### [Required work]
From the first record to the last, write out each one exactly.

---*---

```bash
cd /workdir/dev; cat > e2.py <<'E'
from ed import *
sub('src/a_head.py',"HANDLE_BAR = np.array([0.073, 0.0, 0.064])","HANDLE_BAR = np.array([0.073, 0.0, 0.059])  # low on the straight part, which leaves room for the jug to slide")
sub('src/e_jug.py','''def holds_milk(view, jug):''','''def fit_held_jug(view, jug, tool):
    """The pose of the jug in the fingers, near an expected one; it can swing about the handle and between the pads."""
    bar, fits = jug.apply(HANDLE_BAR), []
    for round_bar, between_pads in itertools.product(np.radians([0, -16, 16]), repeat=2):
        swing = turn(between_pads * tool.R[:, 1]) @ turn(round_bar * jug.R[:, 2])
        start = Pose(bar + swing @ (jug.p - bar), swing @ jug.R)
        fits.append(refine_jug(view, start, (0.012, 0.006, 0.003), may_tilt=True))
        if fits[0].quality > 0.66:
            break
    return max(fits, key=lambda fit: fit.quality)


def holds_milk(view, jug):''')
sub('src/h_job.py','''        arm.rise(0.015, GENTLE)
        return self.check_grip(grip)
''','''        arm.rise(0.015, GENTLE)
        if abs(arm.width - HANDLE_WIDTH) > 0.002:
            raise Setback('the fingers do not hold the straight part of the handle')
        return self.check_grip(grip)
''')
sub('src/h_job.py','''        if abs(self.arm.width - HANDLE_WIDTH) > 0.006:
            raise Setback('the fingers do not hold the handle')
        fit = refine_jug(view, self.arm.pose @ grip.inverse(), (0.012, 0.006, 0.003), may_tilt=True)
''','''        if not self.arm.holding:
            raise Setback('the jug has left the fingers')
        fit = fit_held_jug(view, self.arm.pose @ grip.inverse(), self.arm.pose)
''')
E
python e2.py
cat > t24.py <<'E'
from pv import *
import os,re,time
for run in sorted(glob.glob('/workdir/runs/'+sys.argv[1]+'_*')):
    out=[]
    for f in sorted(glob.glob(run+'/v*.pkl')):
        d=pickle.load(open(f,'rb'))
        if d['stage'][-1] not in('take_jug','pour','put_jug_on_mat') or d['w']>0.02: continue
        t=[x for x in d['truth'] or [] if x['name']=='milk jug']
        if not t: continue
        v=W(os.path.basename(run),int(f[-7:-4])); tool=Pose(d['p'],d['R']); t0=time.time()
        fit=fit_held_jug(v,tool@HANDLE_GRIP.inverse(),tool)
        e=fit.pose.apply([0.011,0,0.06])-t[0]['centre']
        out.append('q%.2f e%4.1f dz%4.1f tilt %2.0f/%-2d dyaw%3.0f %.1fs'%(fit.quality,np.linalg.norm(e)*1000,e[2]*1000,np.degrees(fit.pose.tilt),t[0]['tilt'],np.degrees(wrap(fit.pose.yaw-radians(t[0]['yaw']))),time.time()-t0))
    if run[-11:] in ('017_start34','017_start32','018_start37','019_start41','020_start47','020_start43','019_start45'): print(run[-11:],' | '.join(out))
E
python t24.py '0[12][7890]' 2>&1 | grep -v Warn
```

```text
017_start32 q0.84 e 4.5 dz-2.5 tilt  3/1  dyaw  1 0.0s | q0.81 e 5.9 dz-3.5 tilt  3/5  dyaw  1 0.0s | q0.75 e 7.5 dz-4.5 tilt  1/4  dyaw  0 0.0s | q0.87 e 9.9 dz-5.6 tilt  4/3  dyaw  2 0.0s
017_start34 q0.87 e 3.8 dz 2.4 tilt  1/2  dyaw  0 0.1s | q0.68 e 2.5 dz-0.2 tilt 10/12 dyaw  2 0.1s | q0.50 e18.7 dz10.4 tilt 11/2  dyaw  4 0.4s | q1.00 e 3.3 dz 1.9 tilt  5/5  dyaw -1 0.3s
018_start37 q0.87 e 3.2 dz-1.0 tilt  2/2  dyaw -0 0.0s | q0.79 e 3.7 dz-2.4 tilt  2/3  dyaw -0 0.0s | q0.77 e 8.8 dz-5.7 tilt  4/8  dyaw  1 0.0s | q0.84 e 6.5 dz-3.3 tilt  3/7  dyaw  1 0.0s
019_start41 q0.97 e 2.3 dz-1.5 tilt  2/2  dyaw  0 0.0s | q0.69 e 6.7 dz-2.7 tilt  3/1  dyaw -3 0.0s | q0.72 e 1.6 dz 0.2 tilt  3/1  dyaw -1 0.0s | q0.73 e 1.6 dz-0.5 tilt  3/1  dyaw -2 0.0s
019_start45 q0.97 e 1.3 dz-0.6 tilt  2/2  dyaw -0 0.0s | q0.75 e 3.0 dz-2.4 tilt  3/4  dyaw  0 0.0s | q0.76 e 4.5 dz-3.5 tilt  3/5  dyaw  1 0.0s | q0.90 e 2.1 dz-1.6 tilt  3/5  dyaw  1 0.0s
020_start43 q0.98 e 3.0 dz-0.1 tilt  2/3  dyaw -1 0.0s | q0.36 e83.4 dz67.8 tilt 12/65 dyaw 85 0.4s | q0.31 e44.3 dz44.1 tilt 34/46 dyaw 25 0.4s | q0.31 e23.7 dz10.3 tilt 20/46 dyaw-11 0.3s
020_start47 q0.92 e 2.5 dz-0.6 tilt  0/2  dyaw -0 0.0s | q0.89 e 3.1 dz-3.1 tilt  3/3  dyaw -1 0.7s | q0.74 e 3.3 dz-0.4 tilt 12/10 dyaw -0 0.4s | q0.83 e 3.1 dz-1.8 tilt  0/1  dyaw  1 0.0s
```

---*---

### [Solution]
```bash
cd /workdir/dev; cat > e2.py <<'E'
from ed import *
sub('src/a_head.py',"HANDLE_BAR = np.array([0.073, 0.0, 0.064])","HANDLE_BAR = np.array([0.073, 0.0, 0.059])  # low on the straight part, which leaves room for the jug to slide")
sub('src/e_jug.py','''def holds_milk(view, jug):''','''def fit_held_jug(view, jug, tool):
    """The pose of the jug in the fingers, near an expected one; it can swing about the handle and between the pads."""
    bar, fits = jug.apply(HANDLE_BAR), []
    for round_bar, between_pads in itertools.product(np.radians([0, -16, 16]), repeat=2):
        swing = turn(between_pads * tool.R[:, 1]) @ turn(round_bar * jug.R[:, 2])
        start = Pose(bar + swing @ (jug.p - bar), swing @ jug.R)
        fits.append(refine_jug(view, start, (0.012, 0.006, 0.003), may_tilt=True))
        if fits[0].quality > 0.66:
            break
    return max(fits, key=lambda fit: fit.quality)


def holds_milk(view, jug):''')
sub('src/h_job.py','''        arm.rise(0.015, GENTLE)
        return self.check_grip(grip)
''','''        arm.rise(0.015, GENTLE)
        if abs(arm.width - HANDLE_WIDTH) > 0.002:
            raise Setback('the fingers do not hold the straight part of the handle')
        return self.check_grip(grip)
''')
sub('src/h_job.py','''        if abs(self.arm.width - HANDLE_WIDTH) > 0.006:
            raise Setback('the fingers do not hold the handle')
        fit = refine_jug(view, self.arm.pose @ grip.inverse(), (0.012, 0.006, 0.003), may_tilt=True)
''','''        if not self.arm.holding:
            raise Setback('the jug has left the fingers')
        fit = fit_held_jug(view, self.arm.pose @ grip.inverse(), self.arm.pose)
''')
E
python e2.py
cat > t24.py <<'E'
from pv import *
import os,re,time
for run in sorted(glob.glob('/workdir/runs/'+sys.argv[1]+'_*')):
    out=[]
    for f in sorted(glob.glob(run+'/v*.pkl')):
        d=pickle.load(open(f,'rb'))
        if d['stage'][-1] not in('take_jug','pour','put_jug_on_mat') or d['w']>0.02: continue
        t=[x for x in d['truth'] or [] if x['name']=='milk jug']
        if not t: continue
        v=W(os.path.basename(run),int(f[-7:-4])); tool=Pose(d['p'],d['R']); t0=time.time()
        fit=fit_held_jug(v,tool@HANDLE_GRIP.inverse(),tool)
        e=fit.pose.apply([0.011,0,0.06])-t[0]['centre']
        out.append('q%.2f e%4.1f dz%4.1f tilt %2.0f/%-2d dyaw%3.0f %.1fs'%(fit.quality,np.linalg.norm(e)*1000,e[2]*1000,np.degrees(fit.pose.tilt),t[0]['tilt'],np.degrees(wrap(fit.pose.yaw-radians(t[0]['yaw']))),time.time()-t0))
    if run[-11:] in ('017_start34','017_start32','018_start37','019_start41','020_start47','020_start43','019_start45'): print(run[-11:],' | '.join(out))
E
python t24.py '0[12][7890]' 2>&1 | grep -v Warn
```

```text
017_start32 q0.84 e 4.5 dz-2.5 tilt  3/1  dyaw  1 0.0s | q0.81 e 5.9 dz-3.5 tilt  3/5  dyaw  1 0.0s | q0.75 e 7.5 dz-4.5 tilt  1/4  dyaw  0 0.0s | q0.87 e 9.9 dz-5.6 tilt  4/3  dyaw  2 0.0s
017_start34 q0.87 e 3.8 dz 2.4 tilt  1/2  dyaw  0 0.1s | q0.68 e 2.5 dz-0.2 tilt 10/12 dyaw  2 0.1s | q0.50 e18.7 dz10.4 tilt 11/2  dyaw  4 0.4s | q1.00 e 3.3 dz 1.9 tilt  5/5  dyaw -1 0.3s
018_start37 q0.87 e 3.2 dz-1.0 tilt  2/2  dyaw -0 0.0s | q0.79 e 3.7 dz-2.4 tilt  2/3  dyaw -0 0.0s | q0.77 e 8.8 dz-5.7 tilt  4/8  dyaw  1 0.0s | q0.84 e 6.5 dz-3.3 tilt  3/7  dyaw  1 0.0s
019_start41 q0.97 e 2.3 dz-1.5 tilt  2/2  dyaw  0 0.0s | q0.69 e 6.7 dz-2.7 tilt  3/1  dyaw -3 0.0s | q0.72 e 1.6 dz 0.2 tilt  3/1  dyaw -1 0.0s | q0.73 e 1.6 dz-0.5 tilt  3/1  dyaw -2 0.0s
019_start45 q0.97 e 1.3 dz-0.6 tilt  2/2  dyaw -0 0.0s | q0.75 e 3.0 dz-2.4 tilt  3/4  dyaw  0 0.0s | q0.76 e 4.5 dz-3.5 tilt  3/5  dyaw  1 0.0s | q0.90 e 2.1 dz-1.6 tilt  3/5  dyaw  1 0.0s
020_start43 q0.98 e 3.0 dz-0.1 tilt  2/3  dyaw -1 0.0s | q0.36 e83.4 dz67.8 tilt 12/65 dyaw 85 0.4s | q0.31 e44.3 dz44.1 tilt 34/46 dyaw 25 0.4s | q0.31 e23.7 dz10.3 tilt 20/46 dyaw-11 0.3s
020_start47 q0.92 e 2.5 dz-0.6 tilt  0/2  dyaw -0 0.0s | q0.89 e 3.1 dz-3.1 tilt  3/3  dyaw -1 0.7s | q0.74 e 3.3 dz-0.4 tilt 12/10 dyaw -0 0.4s | q0.83 e 3.1 dz-1.8 tilt  0/1  dyaw  1 0.0s
```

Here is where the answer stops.